Prata sobe antes do relatório de empregos de agosto; ouro também se recupera
Os futuros de prata (SI=F) para dezembro abriram a US$ 67,63 por onça na sexta-feira, 4 de setembro de 2026, uma queda de 0,1% em relação ao fechamento de quinta-feira. Os preços da prata se mantiveram estáveis durante a manhã, atingindo US$ 67,45 às 6h59 no horário de Nova York.
Os futuros de ouro (GC=F) para dezembro abriram a US$ 4.522 por onça troy, registrando queda de 0,4% em relação ao fechamento do dia anterior. O preço do ouro manteve-se praticamente estável pela manhã, em US$ 4.521,40 por onça troy às 6h45 no horário de Nova York.
Ambos os metais preciosos abriram nos seus níveis mais altos da semana nesta sexta-feira, impulsionados pela antecipação do relatório de empregos de agosto e pela sinalização do Federal Reserve.
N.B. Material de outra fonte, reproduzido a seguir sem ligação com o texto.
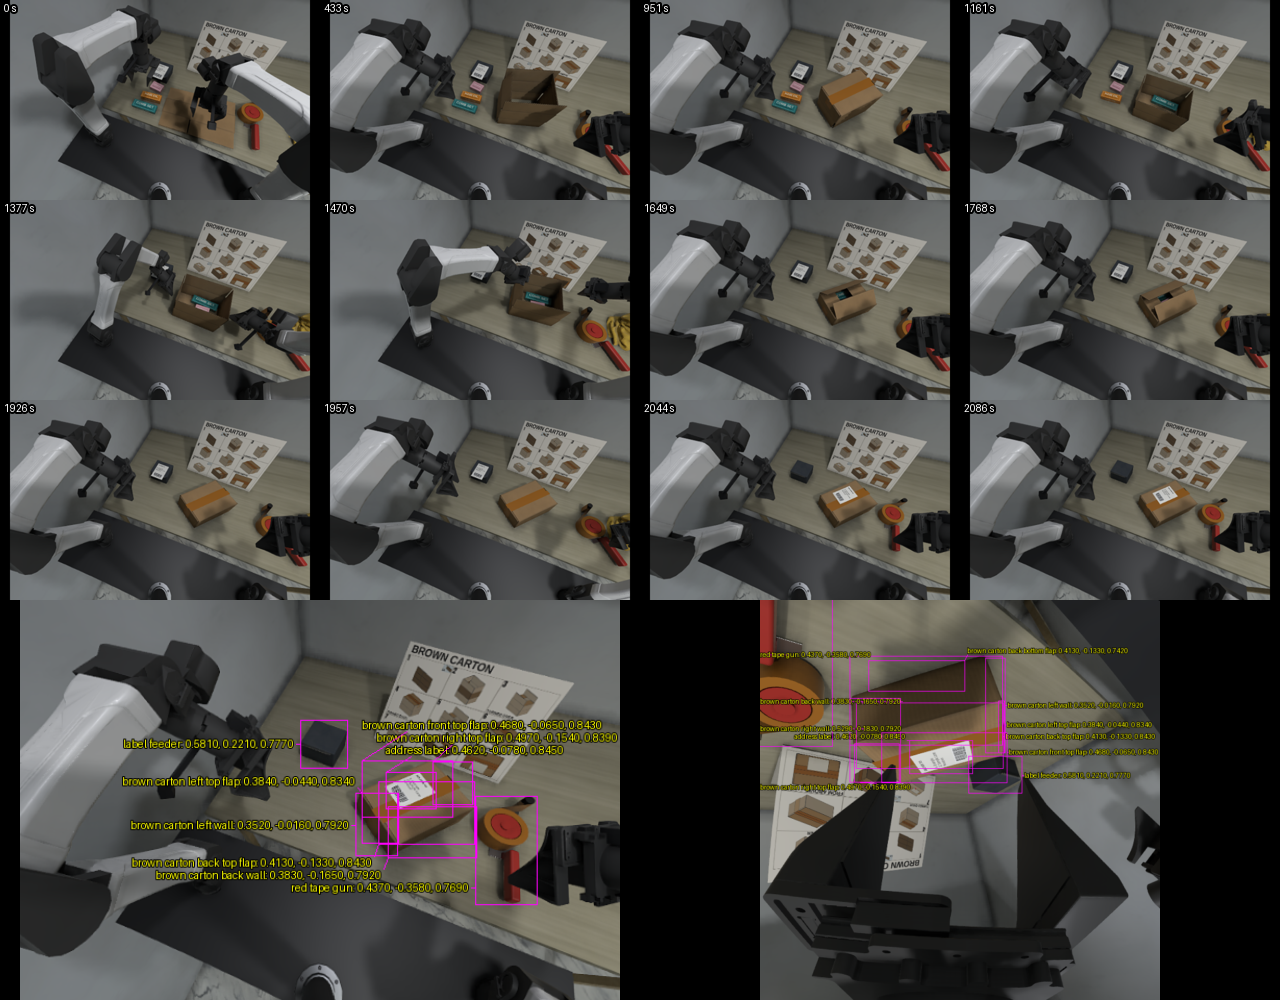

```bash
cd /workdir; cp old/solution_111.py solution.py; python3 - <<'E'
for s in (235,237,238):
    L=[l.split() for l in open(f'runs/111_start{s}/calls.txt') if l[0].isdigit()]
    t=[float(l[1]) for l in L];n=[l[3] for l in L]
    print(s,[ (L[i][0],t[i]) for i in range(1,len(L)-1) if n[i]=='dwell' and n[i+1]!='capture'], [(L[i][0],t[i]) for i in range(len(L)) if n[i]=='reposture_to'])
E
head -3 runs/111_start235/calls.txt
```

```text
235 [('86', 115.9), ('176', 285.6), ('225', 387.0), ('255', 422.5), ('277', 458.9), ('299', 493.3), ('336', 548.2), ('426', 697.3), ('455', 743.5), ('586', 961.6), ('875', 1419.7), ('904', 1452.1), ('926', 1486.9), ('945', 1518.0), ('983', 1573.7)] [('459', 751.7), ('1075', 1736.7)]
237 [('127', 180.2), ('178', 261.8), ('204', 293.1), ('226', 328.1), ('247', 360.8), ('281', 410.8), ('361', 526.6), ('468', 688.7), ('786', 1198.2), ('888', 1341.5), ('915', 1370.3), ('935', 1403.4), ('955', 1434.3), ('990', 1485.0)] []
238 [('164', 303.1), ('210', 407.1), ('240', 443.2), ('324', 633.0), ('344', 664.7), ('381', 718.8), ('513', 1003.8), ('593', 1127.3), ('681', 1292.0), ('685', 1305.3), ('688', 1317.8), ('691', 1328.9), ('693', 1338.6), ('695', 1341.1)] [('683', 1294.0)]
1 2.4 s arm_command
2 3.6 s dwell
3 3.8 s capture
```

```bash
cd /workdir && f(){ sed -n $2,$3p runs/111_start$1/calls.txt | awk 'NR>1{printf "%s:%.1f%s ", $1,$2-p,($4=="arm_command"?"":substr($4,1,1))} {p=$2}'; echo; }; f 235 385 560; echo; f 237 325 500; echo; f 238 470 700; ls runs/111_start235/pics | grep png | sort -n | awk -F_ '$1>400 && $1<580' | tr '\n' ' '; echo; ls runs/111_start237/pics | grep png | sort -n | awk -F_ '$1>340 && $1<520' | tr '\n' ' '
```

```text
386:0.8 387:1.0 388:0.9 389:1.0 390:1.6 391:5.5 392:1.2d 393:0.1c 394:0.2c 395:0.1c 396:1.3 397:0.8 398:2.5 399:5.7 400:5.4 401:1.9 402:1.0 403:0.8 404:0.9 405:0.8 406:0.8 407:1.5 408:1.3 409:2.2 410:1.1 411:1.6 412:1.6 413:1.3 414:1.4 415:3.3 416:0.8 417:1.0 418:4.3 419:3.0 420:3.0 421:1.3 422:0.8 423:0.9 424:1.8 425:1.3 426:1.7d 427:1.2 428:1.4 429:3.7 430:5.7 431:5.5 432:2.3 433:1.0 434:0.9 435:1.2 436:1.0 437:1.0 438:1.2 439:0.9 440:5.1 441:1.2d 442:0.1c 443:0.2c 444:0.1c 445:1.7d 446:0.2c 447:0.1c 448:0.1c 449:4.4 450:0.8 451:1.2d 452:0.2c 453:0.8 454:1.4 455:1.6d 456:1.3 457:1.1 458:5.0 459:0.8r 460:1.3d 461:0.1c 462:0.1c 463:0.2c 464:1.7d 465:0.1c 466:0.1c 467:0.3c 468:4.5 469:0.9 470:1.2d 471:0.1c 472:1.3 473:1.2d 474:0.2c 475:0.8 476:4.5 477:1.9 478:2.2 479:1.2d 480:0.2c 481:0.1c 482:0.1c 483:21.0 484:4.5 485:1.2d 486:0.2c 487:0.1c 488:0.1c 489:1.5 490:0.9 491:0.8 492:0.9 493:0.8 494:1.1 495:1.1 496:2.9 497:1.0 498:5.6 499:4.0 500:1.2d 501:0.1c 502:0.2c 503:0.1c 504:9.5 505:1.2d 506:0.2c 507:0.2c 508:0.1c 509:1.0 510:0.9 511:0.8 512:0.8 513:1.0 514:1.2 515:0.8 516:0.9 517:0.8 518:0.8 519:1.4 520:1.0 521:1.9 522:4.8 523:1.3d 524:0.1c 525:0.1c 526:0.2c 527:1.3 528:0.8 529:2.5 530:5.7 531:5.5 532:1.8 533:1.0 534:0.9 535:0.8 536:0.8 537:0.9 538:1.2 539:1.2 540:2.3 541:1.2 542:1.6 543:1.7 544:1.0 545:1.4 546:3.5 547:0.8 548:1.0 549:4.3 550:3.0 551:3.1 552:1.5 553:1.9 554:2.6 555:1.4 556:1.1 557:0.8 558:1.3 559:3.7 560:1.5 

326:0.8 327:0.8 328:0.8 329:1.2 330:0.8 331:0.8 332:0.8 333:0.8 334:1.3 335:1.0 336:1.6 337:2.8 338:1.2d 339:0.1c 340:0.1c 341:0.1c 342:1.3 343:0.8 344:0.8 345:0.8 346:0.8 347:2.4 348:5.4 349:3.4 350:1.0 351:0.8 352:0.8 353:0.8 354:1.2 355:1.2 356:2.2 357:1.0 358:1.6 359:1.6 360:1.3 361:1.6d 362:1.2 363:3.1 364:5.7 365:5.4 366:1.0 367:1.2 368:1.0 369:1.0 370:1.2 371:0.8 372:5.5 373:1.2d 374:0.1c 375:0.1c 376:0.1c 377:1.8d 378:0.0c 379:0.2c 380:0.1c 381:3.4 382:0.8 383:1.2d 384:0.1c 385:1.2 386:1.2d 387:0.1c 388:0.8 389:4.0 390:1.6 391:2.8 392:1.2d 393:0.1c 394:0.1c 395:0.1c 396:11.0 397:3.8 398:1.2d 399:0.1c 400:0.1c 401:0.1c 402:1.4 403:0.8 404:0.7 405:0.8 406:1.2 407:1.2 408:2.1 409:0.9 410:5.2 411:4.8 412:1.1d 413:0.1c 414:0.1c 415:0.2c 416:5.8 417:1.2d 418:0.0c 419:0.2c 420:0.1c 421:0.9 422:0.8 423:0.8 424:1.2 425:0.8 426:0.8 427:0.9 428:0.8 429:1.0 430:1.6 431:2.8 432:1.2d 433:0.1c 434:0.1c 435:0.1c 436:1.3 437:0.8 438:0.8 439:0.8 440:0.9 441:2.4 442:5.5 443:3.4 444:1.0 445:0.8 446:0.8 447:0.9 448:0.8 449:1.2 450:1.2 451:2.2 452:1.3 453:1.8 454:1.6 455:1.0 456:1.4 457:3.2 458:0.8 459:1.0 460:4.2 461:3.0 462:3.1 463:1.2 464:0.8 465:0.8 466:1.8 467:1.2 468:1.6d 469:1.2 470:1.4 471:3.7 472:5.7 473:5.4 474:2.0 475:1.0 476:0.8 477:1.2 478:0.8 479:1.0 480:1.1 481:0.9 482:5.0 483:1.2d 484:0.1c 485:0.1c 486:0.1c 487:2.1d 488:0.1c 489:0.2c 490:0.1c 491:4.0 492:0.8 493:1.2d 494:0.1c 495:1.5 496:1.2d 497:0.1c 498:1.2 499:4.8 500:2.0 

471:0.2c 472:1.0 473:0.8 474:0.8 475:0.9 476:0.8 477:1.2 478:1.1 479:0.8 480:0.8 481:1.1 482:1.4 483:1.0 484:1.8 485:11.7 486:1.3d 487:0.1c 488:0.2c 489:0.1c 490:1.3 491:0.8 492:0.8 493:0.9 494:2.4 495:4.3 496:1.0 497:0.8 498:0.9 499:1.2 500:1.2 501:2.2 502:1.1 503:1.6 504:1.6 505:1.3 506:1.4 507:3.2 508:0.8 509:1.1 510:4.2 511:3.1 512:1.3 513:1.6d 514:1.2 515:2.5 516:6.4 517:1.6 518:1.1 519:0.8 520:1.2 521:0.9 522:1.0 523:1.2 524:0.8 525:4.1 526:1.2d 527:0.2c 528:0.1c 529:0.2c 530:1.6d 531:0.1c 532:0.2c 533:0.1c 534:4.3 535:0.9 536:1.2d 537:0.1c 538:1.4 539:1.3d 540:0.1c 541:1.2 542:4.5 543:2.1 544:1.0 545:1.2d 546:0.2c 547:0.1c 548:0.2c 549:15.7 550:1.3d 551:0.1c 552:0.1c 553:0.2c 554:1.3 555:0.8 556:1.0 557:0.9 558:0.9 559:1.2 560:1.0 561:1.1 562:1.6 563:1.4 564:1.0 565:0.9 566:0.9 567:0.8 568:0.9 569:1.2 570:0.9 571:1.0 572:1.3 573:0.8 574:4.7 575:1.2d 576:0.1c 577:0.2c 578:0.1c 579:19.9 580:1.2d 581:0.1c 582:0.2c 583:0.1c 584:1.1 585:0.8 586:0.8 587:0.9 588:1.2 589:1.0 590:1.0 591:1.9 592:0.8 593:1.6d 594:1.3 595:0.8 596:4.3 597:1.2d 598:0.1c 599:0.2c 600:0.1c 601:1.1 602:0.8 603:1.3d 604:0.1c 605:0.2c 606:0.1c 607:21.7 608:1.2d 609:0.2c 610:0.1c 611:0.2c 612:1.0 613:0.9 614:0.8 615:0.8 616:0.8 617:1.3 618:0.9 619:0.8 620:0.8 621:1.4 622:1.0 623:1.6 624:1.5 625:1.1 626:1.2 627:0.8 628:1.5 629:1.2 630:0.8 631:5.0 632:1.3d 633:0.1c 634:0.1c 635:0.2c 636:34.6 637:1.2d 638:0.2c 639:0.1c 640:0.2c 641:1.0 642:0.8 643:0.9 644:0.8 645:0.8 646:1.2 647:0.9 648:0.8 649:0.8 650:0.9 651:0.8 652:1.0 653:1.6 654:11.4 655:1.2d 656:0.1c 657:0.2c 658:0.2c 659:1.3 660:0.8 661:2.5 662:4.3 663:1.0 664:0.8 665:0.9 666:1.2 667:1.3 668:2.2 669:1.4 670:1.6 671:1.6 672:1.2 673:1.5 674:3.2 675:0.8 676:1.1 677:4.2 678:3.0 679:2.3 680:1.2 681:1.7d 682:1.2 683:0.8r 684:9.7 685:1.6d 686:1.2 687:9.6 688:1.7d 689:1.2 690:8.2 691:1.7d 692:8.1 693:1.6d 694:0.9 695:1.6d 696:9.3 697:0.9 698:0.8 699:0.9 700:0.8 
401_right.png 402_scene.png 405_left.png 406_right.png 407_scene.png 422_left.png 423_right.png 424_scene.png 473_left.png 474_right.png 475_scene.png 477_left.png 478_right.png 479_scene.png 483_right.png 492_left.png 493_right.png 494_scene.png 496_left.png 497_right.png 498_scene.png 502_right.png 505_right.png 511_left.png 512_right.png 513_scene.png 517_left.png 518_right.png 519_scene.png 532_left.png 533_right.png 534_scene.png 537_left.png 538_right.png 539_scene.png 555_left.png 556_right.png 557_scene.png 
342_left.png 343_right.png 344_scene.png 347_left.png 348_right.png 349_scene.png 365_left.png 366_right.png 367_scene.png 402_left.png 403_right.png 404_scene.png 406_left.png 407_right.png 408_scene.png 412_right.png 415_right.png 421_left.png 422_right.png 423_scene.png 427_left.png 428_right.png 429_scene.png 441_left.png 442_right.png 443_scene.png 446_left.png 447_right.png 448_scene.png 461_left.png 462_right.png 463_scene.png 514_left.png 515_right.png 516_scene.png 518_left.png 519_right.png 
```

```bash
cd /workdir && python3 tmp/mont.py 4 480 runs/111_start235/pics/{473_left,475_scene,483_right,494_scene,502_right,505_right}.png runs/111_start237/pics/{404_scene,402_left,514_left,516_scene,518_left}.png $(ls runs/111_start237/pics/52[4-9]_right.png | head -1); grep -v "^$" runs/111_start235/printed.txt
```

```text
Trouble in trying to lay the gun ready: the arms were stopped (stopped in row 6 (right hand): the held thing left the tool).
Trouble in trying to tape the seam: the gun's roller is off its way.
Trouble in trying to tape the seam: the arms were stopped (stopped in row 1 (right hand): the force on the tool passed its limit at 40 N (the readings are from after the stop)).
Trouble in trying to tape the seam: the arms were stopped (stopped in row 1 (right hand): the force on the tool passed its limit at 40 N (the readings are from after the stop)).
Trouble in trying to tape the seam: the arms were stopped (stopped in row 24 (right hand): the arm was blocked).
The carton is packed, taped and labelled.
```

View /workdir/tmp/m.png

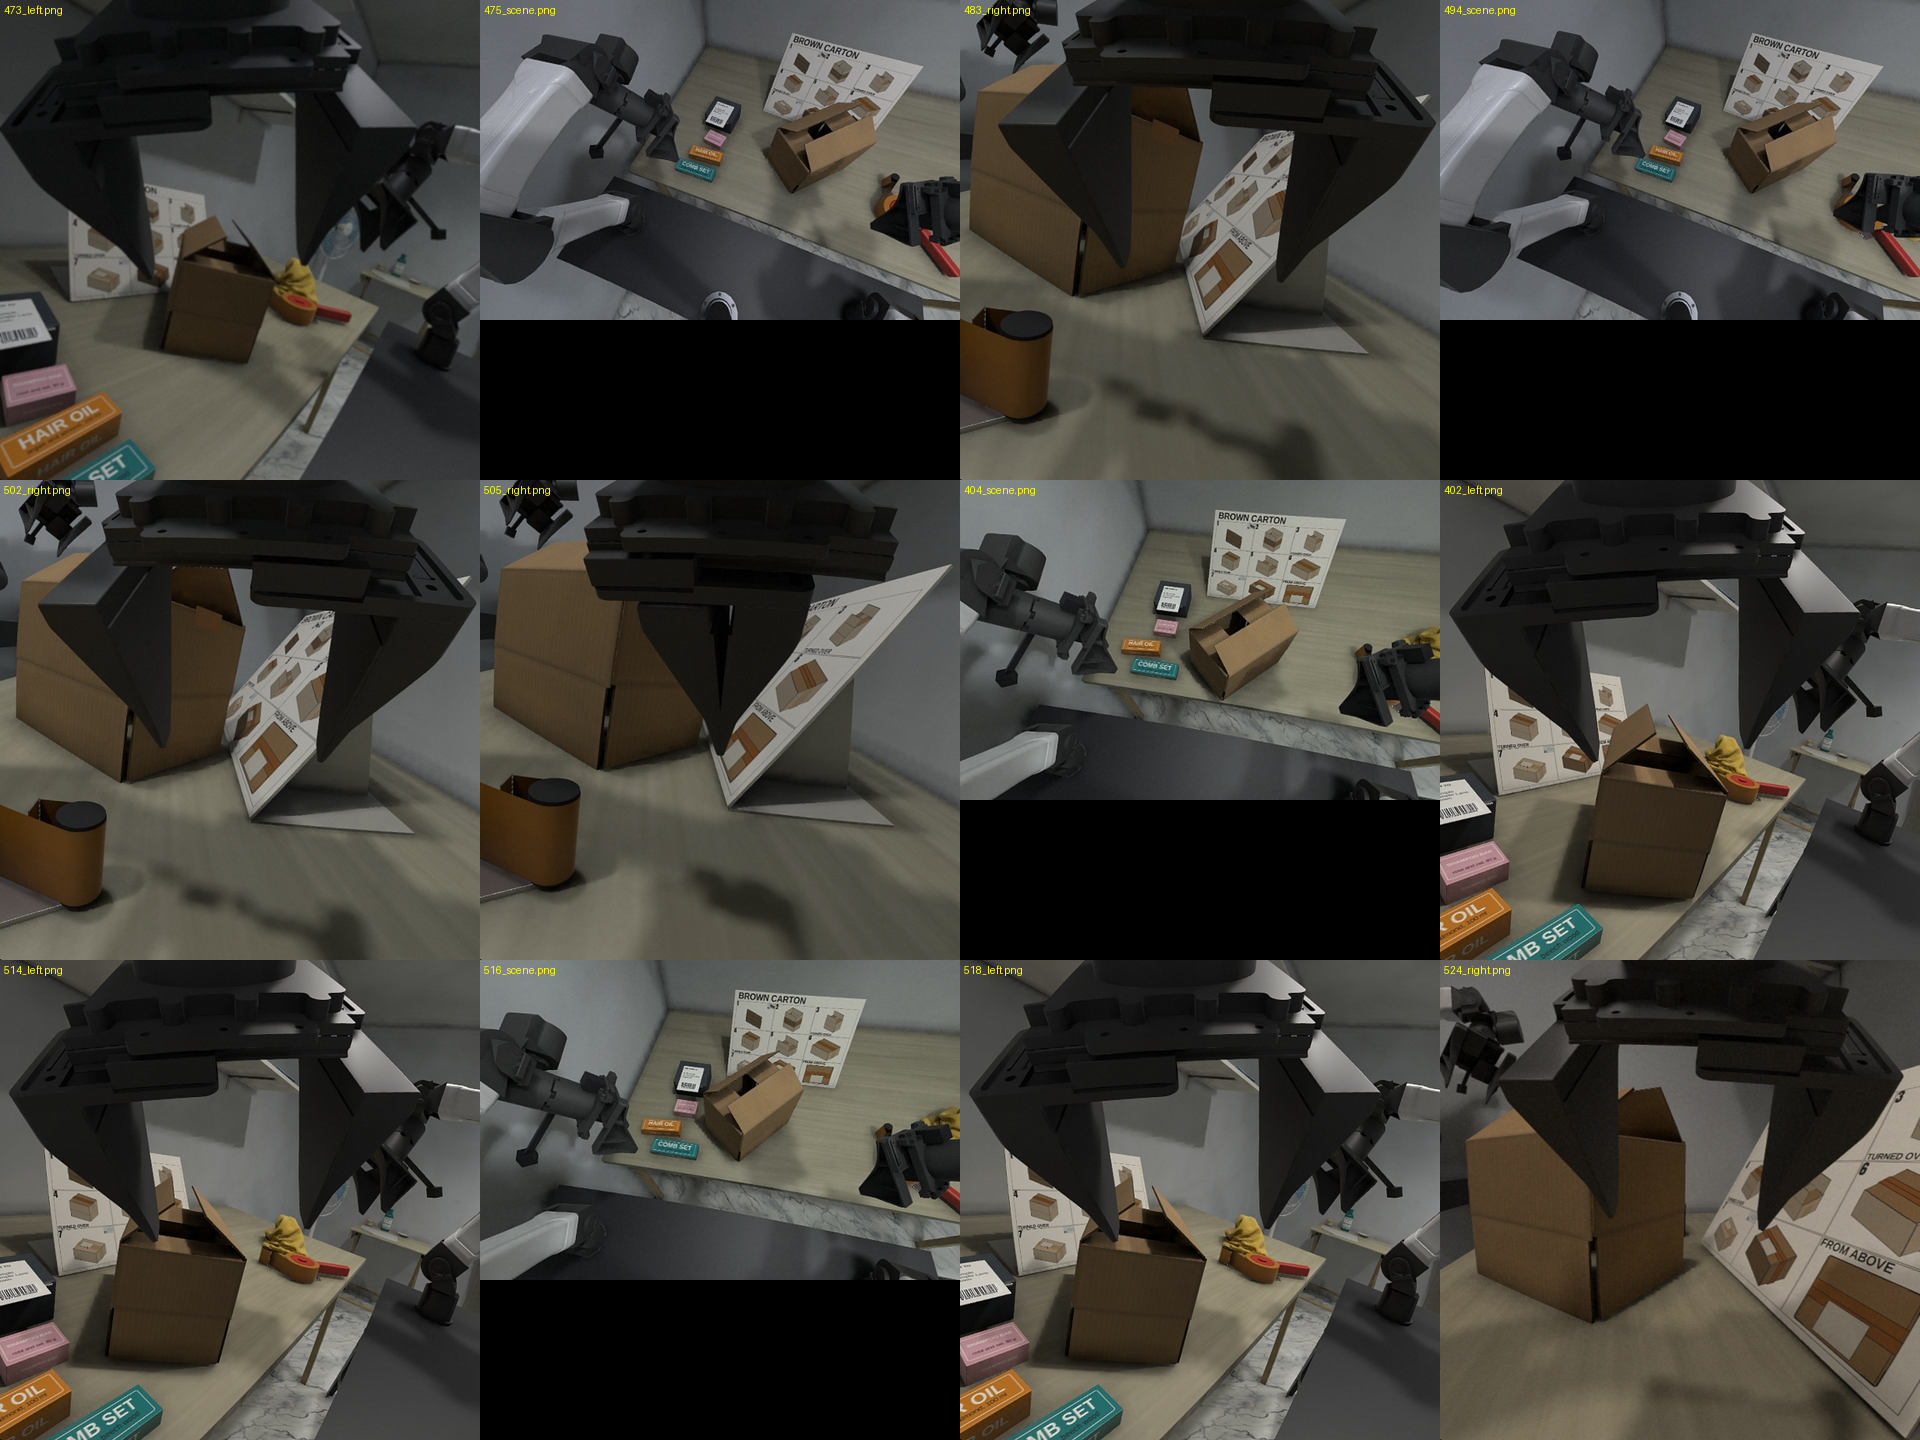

Economistas esperam que os Estados Unidos tenham adicionado 55 mil empregos no mês passado, representando uma recuperação após a queda surpreendente no crescimento de empregos em julho. Os dados econômicos divulgados no início desta semana sugerem que o mercado de trabalho permanece preso a um padrão de crescimento empregatício mínimo, porém estável.
O governador do Federal Reserve, Chris Waller, declarou no início da semana estar aberto a manter as taxas de juros estáveis se o relatório de inflação da próxima semana mostrar que os ganhos de preços estão diminuindo. Essas declarações colocam os holofotes sobre o relatório de empregos de hoje e sobre o relatório de inflação da próxima semana. As apostas de que o Federal Reserve elevaria as taxas de juros no final do mês recuaram, permitindo que os preços do ouro tenham mais espaço para se recuperar.
Se o Federal Reserve mantiver as taxas estáveis no final de setembro, os preços da prata poderão continuar em alta. A prata apresenta crescimento de 173,3% em comparação ao ano anterior, considerando o período até 14 de maio. Por sua vez, o ouro registrou ganho de 95,6% no período de um ano até 29 de janeiro. Ambos os metais preciosos tiveram aumento superior a 100% no ano até o momento.
A prata subiu mais de 300% no último ano, apesar da queda recente. O ouro, por sua vez, apresentou trajetória de crescimento ao longo dos últimos 50 anos, assim como a prata, ainda que com variações em seus desempenhos relativos durante esse período.
Quando se trata de tributação, a prata é classificada como um ativo de capital, o que significa que quando você a vende por mais do que pagou, o ganho é tributável e deve ser informado no Anexo D da declaração federal de imposto de renda. Diferentemente de ações, a Receita Federal classifica metais preciosos físicos, incluindo barras, moedas e moedas redondas, como colecionáveis, o que muda significativamente a tributação.
Se você manter prata por um ano ou menos, seu lucro é tributado como renda ordinária, o que pode chegar a 37% dependendo de sua faixa de imposto. Se mantiver por mais de um ano, o ganho é tributado à alíquota de renda ordinária, mas não ultrapassa 28%. Contribuintes nas faixas de 10%, 12%, 22% ou 24% têm seus ganhos em prata tributados às mesmas alíquotas. Aqueles nas faixas de 32%, 35% ou 37% têm uma tributação limitada a 28%. Dessa forma, um contribuinte de renda média acostumado a pagar 15% sobre ganhos em ações pode ter custos mais altos com prata, talvez de 22% ou 24%, dependendo de sua renda bruta ajustada. Para contribuintes nas faixas mais altas, a limitação de 28% é tecnicamente inferior aos 35% ou 37%, mas ainda assim superior ao máximo de 20% para ganhos de capital de longo prazo em ações. Essa diferença se acumula rapidamente quando se trata de ganhos de cinco ou seis dígitos.